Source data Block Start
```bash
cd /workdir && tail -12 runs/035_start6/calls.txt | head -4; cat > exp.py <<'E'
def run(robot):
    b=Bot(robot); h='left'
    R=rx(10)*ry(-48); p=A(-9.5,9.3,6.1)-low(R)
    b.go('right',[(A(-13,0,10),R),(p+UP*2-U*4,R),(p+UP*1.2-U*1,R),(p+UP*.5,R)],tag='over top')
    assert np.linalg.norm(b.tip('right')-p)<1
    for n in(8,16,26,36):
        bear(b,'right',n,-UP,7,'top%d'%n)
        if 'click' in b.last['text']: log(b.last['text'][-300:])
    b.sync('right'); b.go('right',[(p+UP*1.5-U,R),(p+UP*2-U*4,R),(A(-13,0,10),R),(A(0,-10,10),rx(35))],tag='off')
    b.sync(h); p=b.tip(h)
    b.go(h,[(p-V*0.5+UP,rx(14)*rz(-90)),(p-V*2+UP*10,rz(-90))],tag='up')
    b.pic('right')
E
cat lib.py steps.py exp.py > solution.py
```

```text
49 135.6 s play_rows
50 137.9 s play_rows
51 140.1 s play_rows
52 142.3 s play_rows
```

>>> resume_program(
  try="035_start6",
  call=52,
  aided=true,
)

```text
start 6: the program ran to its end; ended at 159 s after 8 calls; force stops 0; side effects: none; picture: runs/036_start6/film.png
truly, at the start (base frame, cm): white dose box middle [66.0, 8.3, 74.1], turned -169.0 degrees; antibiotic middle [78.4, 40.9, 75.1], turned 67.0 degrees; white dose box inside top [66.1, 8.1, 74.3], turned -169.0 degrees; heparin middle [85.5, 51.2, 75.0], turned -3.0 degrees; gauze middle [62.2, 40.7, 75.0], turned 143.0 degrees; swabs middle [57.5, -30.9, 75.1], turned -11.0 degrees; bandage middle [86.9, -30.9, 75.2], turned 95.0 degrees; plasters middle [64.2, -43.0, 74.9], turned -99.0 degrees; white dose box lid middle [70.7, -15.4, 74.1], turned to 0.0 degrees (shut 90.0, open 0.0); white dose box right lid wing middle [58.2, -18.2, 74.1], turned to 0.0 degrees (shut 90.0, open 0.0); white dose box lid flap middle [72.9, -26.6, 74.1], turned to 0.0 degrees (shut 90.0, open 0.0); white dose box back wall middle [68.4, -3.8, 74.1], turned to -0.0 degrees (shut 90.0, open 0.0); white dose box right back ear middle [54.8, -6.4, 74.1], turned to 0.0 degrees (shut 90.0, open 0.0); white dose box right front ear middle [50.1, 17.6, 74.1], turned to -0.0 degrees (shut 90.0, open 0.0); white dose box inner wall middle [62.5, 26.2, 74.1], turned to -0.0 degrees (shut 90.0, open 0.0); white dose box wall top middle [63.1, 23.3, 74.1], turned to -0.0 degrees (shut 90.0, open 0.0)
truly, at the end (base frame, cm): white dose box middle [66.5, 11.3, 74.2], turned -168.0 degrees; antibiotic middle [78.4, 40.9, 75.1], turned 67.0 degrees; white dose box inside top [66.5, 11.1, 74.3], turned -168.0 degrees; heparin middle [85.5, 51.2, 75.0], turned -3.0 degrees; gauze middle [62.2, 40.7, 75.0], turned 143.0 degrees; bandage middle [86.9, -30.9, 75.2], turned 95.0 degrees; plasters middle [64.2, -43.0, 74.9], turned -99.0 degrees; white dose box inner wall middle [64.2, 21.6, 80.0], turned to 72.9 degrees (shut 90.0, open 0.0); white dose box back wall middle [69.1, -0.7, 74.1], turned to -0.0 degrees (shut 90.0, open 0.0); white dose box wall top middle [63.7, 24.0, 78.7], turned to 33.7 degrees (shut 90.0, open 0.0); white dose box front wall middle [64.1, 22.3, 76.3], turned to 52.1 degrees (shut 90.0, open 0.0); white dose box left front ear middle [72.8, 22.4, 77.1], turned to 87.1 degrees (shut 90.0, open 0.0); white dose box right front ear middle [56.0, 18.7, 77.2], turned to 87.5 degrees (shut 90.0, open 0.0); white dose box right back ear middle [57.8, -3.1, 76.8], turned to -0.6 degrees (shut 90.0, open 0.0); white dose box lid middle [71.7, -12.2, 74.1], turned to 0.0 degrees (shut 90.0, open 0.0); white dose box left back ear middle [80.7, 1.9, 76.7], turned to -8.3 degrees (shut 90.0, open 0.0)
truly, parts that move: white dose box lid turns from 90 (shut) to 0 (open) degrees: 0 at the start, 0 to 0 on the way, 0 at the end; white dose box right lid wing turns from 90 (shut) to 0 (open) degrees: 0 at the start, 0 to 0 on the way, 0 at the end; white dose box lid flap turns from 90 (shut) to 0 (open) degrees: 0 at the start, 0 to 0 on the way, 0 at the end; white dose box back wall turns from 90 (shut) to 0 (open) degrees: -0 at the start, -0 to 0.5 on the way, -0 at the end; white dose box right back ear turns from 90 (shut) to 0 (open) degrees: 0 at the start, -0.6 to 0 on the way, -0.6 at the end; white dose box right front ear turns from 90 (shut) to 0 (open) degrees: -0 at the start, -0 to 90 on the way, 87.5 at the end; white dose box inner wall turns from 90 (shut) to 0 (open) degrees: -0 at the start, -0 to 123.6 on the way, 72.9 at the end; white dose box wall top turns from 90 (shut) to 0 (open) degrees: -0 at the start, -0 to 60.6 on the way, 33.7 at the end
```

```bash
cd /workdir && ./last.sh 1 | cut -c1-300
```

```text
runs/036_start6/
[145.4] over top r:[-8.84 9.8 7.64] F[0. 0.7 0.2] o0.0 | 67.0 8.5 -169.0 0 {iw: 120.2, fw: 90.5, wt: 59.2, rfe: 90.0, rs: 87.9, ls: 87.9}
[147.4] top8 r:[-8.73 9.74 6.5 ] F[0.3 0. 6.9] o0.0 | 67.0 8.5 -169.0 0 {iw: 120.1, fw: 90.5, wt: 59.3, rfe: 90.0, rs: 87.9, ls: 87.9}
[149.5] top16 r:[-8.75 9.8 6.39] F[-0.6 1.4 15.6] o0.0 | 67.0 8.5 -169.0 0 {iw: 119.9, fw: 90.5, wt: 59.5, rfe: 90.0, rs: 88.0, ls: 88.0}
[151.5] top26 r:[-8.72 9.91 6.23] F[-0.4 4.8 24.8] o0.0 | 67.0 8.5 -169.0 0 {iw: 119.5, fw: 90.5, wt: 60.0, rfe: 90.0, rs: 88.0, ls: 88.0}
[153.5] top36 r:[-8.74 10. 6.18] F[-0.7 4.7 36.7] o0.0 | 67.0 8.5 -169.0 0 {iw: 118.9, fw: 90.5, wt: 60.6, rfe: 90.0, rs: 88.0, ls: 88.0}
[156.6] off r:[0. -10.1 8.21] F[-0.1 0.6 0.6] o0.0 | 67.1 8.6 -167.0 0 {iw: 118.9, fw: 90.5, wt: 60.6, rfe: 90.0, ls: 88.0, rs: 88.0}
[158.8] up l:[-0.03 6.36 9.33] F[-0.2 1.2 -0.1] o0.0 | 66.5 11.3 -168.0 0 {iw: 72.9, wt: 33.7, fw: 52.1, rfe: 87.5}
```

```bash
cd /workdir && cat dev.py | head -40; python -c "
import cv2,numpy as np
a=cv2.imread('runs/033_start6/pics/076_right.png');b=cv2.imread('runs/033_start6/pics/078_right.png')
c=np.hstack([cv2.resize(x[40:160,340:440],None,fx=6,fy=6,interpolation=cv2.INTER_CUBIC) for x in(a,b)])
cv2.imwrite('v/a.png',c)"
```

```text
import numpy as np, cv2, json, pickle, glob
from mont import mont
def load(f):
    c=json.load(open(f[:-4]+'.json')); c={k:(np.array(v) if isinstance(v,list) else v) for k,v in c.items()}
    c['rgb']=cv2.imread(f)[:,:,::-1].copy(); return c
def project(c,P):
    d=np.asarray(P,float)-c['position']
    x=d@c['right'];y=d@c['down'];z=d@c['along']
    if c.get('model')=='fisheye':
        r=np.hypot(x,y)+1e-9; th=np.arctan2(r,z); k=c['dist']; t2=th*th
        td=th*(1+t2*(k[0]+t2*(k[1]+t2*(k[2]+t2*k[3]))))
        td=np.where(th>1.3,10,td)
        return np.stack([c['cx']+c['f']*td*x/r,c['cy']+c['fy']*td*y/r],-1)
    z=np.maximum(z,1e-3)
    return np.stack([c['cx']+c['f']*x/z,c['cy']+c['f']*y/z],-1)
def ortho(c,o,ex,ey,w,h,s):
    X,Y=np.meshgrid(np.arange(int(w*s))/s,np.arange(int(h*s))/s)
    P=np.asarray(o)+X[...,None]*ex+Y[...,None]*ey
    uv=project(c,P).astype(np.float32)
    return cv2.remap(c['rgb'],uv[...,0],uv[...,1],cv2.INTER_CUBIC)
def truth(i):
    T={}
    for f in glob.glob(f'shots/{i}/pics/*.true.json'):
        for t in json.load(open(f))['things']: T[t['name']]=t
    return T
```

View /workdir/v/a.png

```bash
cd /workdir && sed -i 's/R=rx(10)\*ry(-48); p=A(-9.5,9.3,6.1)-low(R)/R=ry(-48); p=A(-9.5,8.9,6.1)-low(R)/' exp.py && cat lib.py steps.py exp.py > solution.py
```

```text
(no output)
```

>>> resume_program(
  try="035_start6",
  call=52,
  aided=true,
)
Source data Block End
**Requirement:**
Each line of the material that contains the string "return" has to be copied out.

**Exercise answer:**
    c['rgb']=cv2.imread(f)[:,:,::-1].copy(); return c
        return np.stack([c['cx']+c['f']*td*x/r,c['cy']+c['fy']*td*y/r],-1)
    return np.stack([c['cx']+c['f']*x/z,c['cy']+c['f']*y/z],-1)
    return cv2.remap(c['rgb'],uv[...,0],uv[...,1],cv2.INTER_CUBIC)
    return T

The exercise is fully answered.